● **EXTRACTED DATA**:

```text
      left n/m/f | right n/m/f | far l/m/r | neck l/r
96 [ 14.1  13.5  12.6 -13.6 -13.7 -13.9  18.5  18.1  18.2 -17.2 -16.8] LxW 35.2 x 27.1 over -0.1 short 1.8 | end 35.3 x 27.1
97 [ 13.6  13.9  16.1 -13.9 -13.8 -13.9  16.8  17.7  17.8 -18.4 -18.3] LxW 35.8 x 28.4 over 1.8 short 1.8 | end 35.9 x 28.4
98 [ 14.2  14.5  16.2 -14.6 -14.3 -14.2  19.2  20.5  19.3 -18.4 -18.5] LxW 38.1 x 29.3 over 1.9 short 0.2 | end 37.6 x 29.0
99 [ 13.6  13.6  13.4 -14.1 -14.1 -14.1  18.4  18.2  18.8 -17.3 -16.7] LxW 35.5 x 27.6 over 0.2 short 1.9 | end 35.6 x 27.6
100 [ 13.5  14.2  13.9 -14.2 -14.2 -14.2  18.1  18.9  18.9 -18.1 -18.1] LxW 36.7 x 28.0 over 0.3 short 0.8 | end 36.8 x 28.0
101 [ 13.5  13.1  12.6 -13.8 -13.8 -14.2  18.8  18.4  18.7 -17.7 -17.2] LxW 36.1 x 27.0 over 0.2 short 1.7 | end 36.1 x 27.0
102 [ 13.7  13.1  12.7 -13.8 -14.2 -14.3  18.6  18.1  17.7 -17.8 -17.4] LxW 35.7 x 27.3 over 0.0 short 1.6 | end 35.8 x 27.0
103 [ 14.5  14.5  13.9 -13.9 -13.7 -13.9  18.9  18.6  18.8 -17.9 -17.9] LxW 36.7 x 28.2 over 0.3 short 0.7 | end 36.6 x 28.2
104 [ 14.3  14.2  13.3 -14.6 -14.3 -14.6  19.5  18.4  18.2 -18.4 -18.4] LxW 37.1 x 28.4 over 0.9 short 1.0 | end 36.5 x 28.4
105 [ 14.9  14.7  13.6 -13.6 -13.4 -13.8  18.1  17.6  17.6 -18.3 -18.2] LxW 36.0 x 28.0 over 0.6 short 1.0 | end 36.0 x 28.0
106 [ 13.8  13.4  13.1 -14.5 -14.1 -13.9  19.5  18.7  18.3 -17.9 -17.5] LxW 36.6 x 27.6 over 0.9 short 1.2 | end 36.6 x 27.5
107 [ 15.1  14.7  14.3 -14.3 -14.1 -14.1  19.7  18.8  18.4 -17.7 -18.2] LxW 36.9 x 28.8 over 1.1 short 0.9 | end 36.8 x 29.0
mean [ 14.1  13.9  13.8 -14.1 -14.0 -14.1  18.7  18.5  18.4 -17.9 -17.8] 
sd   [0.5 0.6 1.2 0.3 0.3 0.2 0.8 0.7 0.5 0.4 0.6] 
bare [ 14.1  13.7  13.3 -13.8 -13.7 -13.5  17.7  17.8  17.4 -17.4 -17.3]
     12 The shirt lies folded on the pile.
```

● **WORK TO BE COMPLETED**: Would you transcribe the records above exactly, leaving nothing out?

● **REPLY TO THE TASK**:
```text
      left n/m/f | right n/m/f | far l/m/r | neck l/r
96 [ 14.1  13.5  12.6 -13.6 -13.7 -13.9  18.5  18.1  18.2 -17.2 -16.8] LxW 35.2 x 27.1 over -0.1 short 1.8 | end 35.3 x 27.1
97 [ 13.6  13.9  16.1 -13.9 -13.8 -13.9  16.8  17.7  17.8 -18.4 -18.3] LxW 35.8 x 28.4 over 1.8 short 1.8 | end 35.9 x 28.4
98 [ 14.2  14.5  16.2 -14.6 -14.3 -14.2  19.2  20.5  19.3 -18.4 -18.5] LxW 38.1 x 29.3 over 1.9 short 0.2 | end 37.6 x 29.0
99 [ 13.6  13.6  13.4 -14.1 -14.1 -14.1  18.4  18.2  18.8 -17.3 -16.7] LxW 35.5 x 27.6 over 0.2 short 1.9 | end 35.6 x 27.6
100 [ 13.5  14.2  13.9 -14.2 -14.2 -14.2  18.1  18.9  18.9 -18.1 -18.1] LxW 36.7 x 28.0 over 0.3 short 0.8 | end 36.8 x 28.0
101 [ 13.5  13.1  12.6 -13.8 -13.8 -14.2  18.8  18.4  18.7 -17.7 -17.2] LxW 36.1 x 27.0 over 0.2 short 1.7 | end 36.1 x 27.0
102 [ 13.7  13.1  12.7 -13.8 -14.2 -14.3  18.6  18.1  17.7 -17.8 -17.4] LxW 35.7 x 27.3 over 0.0 short 1.6 | end 35.8 x 27.0
103 [ 14.5  14.5  13.9 -13.9 -13.7 -13.9  18.9  18.6  18.8 -17.9 -17.9] LxW 36.7 x 28.2 over 0.3 short 0.7 | end 36.6 x 28.2
104 [ 14.3  14.2  13.3 -14.6 -14.3 -14.6  19.5  18.4  18.2 -18.4 -18.4] LxW 37.1 x 28.4 over 0.9 short 1.0 | end 36.5 x 28.4
105 [ 14.9  14.7  13.6 -13.6 -13.4 -13.8  18.1  17.6  17.6 -18.3 -18.2] LxW 36.0 x 28.0 over 0.6 short 1.0 | end 36.0 x 28.0
106 [ 13.8  13.4  13.1 -14.5 -14.1 -13.9  19.5  18.7  18.3 -17.9 -17.5] LxW 36.6 x 27.6 over 0.9 short 1.2 | end 36.6 x 27.5
107 [ 15.1  14.7  14.3 -14.3 -14.1 -14.1  19.7  18.8  18.4 -17.7 -18.2] LxW 36.9 x 28.8 over 1.1 short 0.9 | end 36.8 x 29.0
mean [ 14.1  13.9  13.8 -14.1 -14.0 -14.1  18.7  18.5  18.4 -17.9 -17.8] 
sd   [0.5 0.6 1.2 0.3 0.3 0.2 0.8 0.7 0.5 0.4 0.6] 
bare [ 14.1  13.7  13.3 -13.8 -13.7 -13.5  17.7  17.8  17.4 -17.4 -17.3]
     12 The shirt lies folded on the pile.
```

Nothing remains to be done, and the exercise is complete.